February 21st, 2017 by Halli

by Rep. Tom Loertscher, R-Bone

One day this last week I had a member of the press corps stop by to visit with me about a matter or two. He had his handy little digital recorder in his hand. That is a signal around here that they are looking for the “quote of the week.” His final question was, “Why does this session feel so much different than past ones? It seems like a more sluggish start than usual.”The real answer is that every session of the legislature has its own “feel.” It hasn’t seemed to me that it has been bogged down much around here.

I stay about nine miles from the capital and morning traffic is not my idea of a great time. For that reason I arrive at the House quite early every morning to avoid the big rush coming in from Canyon County and West Ada. All is quiet at that time and I get a about an hour or so to read up and do preparation for the day.

During the night calls come in from all over the state, some are interesting, some are rude and some border on threatening. One caller said he knew that I had a problem with how a certain bill was worded but the people of the state didn’t care about the words that are in the proposal they just want it passed. In other words we won’t know what’s in the bill until we pass it. Sound familiar? I think it’s better to know about what’s in it up front rather to have regrets later.

The counties were in town this past week with all six counties in our district being present. They have a lot of questions about what is going on that might affect our part of the state. One current issue that has been brewing for a while is the funding formula for the heath districts. It seems that the two largest districts want a bigger slice of the pie and have introduced legislation to make the change…after they had agreed to work it out by negotiation. In the Treasure Valley there is very little understanding of how things work in our rural counties. We have to remind them on a continuing basis. They have agreed to attempt negotiating the formula without legislative action. We hope it sticks.

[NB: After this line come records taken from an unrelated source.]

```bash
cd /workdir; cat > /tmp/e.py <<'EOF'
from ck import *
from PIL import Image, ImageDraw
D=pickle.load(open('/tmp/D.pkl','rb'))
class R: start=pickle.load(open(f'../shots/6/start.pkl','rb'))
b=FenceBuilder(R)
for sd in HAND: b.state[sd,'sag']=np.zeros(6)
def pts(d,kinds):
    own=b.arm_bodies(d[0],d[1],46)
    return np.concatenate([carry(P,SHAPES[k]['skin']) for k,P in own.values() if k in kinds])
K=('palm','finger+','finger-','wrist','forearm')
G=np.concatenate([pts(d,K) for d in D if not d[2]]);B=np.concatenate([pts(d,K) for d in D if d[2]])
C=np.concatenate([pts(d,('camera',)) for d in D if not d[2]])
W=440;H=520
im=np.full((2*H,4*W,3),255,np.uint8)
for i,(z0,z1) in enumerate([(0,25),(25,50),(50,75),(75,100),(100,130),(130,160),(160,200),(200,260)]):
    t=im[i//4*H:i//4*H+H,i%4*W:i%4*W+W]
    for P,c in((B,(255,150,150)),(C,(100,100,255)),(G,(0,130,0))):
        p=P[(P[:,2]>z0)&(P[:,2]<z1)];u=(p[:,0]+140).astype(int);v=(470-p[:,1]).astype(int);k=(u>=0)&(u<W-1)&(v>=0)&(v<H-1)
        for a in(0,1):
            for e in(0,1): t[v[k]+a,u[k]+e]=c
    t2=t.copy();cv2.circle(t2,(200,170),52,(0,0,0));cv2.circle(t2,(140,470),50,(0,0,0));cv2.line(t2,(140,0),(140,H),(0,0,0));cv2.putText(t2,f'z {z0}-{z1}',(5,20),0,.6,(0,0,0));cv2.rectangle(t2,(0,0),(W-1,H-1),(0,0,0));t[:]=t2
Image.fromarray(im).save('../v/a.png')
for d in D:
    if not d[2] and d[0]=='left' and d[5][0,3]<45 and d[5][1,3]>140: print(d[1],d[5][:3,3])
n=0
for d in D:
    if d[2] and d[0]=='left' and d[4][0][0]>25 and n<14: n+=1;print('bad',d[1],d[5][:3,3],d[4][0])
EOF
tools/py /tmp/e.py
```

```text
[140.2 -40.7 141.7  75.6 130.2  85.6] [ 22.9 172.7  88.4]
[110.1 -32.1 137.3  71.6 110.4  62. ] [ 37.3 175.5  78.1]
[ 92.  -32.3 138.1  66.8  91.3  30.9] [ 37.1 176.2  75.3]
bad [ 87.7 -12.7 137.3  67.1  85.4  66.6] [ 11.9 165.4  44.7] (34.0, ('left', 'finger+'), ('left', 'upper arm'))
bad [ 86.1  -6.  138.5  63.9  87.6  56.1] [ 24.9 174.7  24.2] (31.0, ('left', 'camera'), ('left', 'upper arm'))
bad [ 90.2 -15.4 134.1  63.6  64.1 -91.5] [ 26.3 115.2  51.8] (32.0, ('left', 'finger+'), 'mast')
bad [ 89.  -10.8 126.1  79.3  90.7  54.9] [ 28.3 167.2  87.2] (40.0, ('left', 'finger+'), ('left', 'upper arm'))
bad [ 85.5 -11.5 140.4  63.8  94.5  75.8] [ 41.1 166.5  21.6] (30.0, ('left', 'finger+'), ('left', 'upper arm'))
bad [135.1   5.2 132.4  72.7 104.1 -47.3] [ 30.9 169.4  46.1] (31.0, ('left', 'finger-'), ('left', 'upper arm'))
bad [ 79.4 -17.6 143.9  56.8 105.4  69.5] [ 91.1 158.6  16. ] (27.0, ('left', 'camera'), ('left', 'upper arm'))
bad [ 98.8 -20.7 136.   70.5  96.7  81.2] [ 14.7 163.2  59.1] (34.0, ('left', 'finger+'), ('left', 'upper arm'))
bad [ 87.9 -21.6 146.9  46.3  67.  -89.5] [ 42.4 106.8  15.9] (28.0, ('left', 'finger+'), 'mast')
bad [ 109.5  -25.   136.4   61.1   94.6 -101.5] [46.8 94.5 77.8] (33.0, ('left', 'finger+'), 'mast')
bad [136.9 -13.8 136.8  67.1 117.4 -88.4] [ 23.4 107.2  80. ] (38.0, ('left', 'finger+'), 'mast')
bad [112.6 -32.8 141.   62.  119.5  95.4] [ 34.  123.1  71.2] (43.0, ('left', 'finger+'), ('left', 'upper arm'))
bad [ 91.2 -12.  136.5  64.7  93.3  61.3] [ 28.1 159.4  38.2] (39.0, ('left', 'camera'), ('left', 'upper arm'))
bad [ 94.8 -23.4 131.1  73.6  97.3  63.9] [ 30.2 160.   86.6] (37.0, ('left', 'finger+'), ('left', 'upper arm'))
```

Last week I wrote about the tax bill that passed the House. Since that time the weather has changed and the results of a more severe than normal winter are beginning to show up on our streets and highways. In some areas the potholes in the roads are as big as the cars causing tire failures and road closures. In addition, we have several roads closed because of avalanches and avalanche danger. And then there is the washout in the Raft River area and the closure of I 86. The tax bill is being re-thought.

Does it sound like things have been sluggish around this place? Probably not, at least from this vantage point. And at this writing, and to the great relief of the folks in Boise, today’s high temperature was in the sixties. However, it is still only February.